Diante dos desejos do Governo, Bruxelas pretende eliminar qualquer tentação de reduzir impostos. A Comissão voltou nesta quarta-feira a falar de “uma elevação dos impostos indiretos” que permita reduzir os diretos (especialmente os que incidem sobre o trabalho). O FMI e a OCDE fazem o mesmo discurso há 40 anos: elevar o IVA e reduzir as cotizações sociais. O Executivo fez o contrário em dezembro (elevou as cotizações) e resiste ferrenhamente a um novo aumento do IVA.

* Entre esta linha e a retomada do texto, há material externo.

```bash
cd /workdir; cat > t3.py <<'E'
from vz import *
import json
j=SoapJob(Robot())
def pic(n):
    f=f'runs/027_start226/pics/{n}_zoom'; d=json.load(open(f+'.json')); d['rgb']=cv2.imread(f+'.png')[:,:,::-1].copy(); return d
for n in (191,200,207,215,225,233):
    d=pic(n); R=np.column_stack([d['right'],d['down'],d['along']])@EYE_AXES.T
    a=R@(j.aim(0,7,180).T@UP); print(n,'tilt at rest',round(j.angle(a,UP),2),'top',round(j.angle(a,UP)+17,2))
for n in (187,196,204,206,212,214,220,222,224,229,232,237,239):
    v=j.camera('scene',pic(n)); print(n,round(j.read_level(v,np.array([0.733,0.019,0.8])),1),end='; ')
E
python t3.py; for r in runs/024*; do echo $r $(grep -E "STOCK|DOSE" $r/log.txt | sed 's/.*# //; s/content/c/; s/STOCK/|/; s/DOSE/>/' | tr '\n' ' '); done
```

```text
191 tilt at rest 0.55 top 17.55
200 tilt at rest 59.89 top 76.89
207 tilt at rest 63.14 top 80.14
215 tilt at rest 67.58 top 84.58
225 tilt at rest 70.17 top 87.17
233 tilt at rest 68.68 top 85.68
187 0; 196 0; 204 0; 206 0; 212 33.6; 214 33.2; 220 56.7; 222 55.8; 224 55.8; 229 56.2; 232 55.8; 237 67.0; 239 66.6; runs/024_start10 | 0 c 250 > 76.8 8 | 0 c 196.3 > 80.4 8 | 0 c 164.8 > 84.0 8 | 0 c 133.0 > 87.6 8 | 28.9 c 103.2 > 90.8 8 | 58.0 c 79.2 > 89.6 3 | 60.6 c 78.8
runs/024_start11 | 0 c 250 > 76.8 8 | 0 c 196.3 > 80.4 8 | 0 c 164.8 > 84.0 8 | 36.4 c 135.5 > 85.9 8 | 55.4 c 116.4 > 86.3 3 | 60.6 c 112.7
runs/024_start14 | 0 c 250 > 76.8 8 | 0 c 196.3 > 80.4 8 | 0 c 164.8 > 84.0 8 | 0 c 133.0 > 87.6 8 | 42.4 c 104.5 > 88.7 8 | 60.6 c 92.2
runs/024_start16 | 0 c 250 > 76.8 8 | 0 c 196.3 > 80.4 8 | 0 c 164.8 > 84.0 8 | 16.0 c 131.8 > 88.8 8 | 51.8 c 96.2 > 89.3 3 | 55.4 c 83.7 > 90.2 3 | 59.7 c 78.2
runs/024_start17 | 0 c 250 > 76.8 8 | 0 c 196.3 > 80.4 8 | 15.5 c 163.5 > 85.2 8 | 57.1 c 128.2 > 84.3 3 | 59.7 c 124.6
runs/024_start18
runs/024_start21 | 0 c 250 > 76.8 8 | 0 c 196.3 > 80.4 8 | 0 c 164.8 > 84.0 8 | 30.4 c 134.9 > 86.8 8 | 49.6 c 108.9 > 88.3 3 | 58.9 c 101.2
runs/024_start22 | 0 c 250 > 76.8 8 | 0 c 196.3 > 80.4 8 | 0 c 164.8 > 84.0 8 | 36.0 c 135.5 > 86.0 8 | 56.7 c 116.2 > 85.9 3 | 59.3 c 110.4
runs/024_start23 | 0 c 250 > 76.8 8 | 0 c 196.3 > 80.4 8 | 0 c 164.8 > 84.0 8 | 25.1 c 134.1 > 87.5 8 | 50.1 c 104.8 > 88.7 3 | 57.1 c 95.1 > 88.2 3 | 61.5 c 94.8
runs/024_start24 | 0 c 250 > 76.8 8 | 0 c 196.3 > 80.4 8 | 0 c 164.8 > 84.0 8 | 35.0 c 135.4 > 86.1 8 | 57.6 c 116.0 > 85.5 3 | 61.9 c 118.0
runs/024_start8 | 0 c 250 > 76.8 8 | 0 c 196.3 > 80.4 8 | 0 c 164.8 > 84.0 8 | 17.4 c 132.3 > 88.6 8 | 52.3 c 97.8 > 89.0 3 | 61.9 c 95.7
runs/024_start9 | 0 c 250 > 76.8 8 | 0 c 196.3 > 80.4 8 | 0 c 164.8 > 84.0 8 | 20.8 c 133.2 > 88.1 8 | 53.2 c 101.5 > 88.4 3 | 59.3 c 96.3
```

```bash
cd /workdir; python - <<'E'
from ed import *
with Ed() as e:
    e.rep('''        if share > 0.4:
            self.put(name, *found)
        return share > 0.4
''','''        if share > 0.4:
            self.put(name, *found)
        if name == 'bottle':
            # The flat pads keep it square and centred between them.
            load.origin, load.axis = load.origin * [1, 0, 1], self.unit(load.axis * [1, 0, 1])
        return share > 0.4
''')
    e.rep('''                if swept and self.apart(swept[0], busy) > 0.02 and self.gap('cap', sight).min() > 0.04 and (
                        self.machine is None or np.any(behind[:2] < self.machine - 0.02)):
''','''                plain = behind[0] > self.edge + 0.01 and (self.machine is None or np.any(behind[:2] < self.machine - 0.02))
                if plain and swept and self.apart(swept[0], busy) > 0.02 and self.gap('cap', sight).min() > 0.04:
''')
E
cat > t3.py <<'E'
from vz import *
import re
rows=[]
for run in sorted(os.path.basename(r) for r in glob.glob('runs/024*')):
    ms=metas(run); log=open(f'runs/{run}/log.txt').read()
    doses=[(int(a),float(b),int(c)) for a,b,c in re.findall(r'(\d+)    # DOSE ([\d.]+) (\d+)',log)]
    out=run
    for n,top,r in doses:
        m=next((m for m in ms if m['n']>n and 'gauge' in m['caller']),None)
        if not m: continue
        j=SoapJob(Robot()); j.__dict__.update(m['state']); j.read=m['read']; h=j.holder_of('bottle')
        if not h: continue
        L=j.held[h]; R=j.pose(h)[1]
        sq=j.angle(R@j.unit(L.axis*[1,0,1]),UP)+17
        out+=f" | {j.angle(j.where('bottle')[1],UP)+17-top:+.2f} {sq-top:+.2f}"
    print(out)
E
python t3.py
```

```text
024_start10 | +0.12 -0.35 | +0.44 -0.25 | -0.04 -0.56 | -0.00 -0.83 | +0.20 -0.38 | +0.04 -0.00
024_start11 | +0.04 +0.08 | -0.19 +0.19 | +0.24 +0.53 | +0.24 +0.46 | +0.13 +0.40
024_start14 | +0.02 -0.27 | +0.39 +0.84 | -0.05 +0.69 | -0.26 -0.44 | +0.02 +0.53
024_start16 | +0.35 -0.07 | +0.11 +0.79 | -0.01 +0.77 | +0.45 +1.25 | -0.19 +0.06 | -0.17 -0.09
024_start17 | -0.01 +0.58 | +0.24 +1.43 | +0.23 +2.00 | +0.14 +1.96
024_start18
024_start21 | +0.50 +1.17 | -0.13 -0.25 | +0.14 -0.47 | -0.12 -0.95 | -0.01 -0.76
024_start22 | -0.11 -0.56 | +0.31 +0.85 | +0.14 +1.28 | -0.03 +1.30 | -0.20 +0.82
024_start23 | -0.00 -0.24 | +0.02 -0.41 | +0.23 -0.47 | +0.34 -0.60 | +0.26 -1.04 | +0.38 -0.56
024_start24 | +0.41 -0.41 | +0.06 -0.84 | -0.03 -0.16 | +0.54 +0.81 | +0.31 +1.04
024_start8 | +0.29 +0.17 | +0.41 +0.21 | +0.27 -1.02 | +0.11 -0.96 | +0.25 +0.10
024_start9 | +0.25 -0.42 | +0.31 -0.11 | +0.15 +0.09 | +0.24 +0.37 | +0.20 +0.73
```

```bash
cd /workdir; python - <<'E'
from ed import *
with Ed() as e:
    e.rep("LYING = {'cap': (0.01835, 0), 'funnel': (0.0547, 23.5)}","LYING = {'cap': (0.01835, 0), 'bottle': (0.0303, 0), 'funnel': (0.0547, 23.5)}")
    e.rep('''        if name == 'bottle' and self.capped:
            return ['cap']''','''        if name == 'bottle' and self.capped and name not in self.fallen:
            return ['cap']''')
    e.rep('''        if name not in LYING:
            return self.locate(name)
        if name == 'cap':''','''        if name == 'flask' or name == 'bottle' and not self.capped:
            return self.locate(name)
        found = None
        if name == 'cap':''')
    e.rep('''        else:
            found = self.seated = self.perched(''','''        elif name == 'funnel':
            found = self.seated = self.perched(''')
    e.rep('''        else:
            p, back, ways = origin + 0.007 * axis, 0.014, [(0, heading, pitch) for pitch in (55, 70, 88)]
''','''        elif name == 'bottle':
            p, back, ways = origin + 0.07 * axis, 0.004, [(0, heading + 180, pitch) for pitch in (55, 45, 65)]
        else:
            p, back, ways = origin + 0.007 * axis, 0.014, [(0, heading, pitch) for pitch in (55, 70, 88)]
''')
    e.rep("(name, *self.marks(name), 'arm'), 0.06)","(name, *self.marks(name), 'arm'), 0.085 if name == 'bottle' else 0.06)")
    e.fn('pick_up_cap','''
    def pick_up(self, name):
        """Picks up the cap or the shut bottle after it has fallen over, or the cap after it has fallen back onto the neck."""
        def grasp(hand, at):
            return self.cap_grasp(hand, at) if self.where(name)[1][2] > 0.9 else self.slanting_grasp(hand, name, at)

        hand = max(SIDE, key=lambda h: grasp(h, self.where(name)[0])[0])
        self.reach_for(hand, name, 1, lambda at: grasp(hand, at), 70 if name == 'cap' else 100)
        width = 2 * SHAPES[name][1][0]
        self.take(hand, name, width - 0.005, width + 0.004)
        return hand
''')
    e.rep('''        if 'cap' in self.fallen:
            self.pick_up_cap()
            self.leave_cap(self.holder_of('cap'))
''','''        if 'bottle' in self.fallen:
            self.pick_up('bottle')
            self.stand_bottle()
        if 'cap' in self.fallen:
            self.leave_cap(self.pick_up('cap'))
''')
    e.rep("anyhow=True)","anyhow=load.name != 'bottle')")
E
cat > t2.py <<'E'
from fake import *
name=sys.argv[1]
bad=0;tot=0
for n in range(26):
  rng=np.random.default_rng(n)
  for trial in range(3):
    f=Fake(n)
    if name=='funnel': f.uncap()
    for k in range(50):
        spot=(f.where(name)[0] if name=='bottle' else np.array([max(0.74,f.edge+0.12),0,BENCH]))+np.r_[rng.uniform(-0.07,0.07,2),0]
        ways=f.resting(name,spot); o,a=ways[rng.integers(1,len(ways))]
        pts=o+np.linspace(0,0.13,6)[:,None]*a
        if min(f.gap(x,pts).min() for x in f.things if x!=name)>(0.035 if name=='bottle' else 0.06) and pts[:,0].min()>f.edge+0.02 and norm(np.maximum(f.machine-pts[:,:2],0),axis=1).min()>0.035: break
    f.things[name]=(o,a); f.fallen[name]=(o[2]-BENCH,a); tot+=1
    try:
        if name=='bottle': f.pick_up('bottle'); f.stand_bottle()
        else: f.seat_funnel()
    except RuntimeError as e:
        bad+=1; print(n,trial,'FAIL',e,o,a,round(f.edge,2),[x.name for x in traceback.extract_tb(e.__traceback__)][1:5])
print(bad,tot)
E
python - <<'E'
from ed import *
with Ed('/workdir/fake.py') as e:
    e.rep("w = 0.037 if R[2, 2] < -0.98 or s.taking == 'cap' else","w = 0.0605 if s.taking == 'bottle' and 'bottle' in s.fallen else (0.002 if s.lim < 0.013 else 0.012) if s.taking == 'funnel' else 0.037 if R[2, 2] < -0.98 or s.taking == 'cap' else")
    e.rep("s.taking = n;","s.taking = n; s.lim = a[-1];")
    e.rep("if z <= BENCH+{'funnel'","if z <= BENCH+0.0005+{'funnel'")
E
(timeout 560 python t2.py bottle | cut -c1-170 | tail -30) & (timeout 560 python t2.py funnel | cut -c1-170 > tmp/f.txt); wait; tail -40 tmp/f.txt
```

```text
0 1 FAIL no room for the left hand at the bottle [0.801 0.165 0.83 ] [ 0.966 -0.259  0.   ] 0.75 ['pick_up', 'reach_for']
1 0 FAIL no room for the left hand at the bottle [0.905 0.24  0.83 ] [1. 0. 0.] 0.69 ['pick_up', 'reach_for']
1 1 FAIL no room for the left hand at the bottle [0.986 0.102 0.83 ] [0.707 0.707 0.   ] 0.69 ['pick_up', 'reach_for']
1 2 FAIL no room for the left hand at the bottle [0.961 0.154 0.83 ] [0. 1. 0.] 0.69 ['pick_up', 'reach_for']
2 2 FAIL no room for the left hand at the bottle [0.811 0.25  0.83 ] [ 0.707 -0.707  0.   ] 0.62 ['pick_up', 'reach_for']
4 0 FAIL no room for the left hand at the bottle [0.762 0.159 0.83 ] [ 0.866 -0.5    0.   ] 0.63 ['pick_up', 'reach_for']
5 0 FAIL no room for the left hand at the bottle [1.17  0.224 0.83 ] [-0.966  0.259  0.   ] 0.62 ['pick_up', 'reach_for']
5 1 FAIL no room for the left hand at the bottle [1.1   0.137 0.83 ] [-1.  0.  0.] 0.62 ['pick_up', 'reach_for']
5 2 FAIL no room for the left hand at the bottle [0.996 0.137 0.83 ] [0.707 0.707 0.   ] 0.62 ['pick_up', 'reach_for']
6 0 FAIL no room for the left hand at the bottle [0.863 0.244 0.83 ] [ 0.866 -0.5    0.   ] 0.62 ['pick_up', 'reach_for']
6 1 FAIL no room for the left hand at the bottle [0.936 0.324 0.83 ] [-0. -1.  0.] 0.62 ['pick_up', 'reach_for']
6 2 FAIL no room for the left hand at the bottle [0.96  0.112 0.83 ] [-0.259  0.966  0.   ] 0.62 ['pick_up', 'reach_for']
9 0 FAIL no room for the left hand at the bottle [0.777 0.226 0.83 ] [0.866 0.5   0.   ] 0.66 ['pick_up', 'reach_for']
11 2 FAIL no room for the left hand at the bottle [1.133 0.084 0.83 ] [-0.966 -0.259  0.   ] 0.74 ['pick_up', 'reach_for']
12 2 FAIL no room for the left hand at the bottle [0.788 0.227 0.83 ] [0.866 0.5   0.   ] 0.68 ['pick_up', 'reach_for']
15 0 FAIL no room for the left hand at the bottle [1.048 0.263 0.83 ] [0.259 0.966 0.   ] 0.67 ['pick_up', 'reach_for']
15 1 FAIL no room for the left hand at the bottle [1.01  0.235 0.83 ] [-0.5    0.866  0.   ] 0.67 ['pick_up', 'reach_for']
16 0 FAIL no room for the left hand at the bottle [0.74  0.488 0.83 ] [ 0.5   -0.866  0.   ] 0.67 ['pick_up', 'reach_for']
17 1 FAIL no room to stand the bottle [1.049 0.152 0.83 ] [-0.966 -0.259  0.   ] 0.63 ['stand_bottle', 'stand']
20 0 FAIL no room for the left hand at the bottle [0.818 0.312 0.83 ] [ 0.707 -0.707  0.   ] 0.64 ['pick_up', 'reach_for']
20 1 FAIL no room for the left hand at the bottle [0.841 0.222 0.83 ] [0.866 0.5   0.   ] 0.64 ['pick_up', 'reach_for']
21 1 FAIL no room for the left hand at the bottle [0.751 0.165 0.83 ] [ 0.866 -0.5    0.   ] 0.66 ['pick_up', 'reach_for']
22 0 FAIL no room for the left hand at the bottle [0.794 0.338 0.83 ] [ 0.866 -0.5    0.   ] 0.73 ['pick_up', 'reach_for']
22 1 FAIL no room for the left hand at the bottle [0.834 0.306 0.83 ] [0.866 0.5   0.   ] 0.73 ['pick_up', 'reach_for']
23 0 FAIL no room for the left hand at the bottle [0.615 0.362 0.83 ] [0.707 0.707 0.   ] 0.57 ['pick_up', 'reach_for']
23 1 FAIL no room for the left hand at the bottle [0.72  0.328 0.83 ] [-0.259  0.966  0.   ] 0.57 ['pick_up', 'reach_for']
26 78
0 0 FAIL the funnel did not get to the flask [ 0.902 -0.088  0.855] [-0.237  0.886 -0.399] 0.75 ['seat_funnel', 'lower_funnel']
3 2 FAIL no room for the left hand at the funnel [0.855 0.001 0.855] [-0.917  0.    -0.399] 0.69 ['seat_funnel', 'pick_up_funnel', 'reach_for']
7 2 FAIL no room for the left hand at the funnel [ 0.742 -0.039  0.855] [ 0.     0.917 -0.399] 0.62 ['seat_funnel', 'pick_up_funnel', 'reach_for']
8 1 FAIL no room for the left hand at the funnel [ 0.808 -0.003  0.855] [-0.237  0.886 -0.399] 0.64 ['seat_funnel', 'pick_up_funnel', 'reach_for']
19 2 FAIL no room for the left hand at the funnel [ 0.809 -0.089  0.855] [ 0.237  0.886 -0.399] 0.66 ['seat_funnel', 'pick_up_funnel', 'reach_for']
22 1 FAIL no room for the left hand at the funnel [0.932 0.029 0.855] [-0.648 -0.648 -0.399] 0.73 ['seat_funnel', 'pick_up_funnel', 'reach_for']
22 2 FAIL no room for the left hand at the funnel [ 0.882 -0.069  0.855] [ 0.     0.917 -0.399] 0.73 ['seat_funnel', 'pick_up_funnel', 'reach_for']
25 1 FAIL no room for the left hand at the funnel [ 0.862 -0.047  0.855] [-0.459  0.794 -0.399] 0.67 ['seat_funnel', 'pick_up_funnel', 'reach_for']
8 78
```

Após várias ondas de austeridade e reformas com resultados no mínimo discutíveis, tanto a Comissão quanto o Executivo se enfrentam num panorama delicado, repleto de luzes e sombras na Europa e na Espanha, com uma situação cheia de arestas em que um excesso de otimismo pode provocar o mal-estar de milhões de desempregados, mas em que buscam deixar uma mensagem de confiança para escorar a recuperação frágil. Uma dose a mais de cortes pode ser contraproducente em um país profundamente endividado, e um longo período de insatisfação está por vir no mercado trabalhista. Talvez seja por isso que o relatório de Bruxelas chegou tão carregado de elogios quanto de desafios.
Diante dos desejos do Governo, Bruxelas pretende eliminar qualquer tentação de reduzir impostos
“Os altos níveis de dívida privada e pública continuam a colocar em risco a recuperação e a estabilidade financeira”, avisa o informe. “Os resultados dos bancos estão sob pressão devido à morosidade, à deterioração da qualidade dos ativos e ao impacto da desaceleração na América Latina. Há atrasos em algumas reformas”, como as das caixas, critica, e, dentro do sistema financeiro, o “banco mau” (Sareb) “enfrenta desafios consideráveis” diante da queda dos preços imobiliários, que não deve se deter em 2014. A estabilização após a grave crise que se arrasta “levará anos”, preveem os analistas da direção dos Assuntos Econômicos, que, ainda por cima, questionam a efetividade da tarifa plana de 100 euros de cotização à Seguridade Social. “Não está claro quantos empregos será possível criar” com uma medida que, segundo o relatório, terá custos para o erário.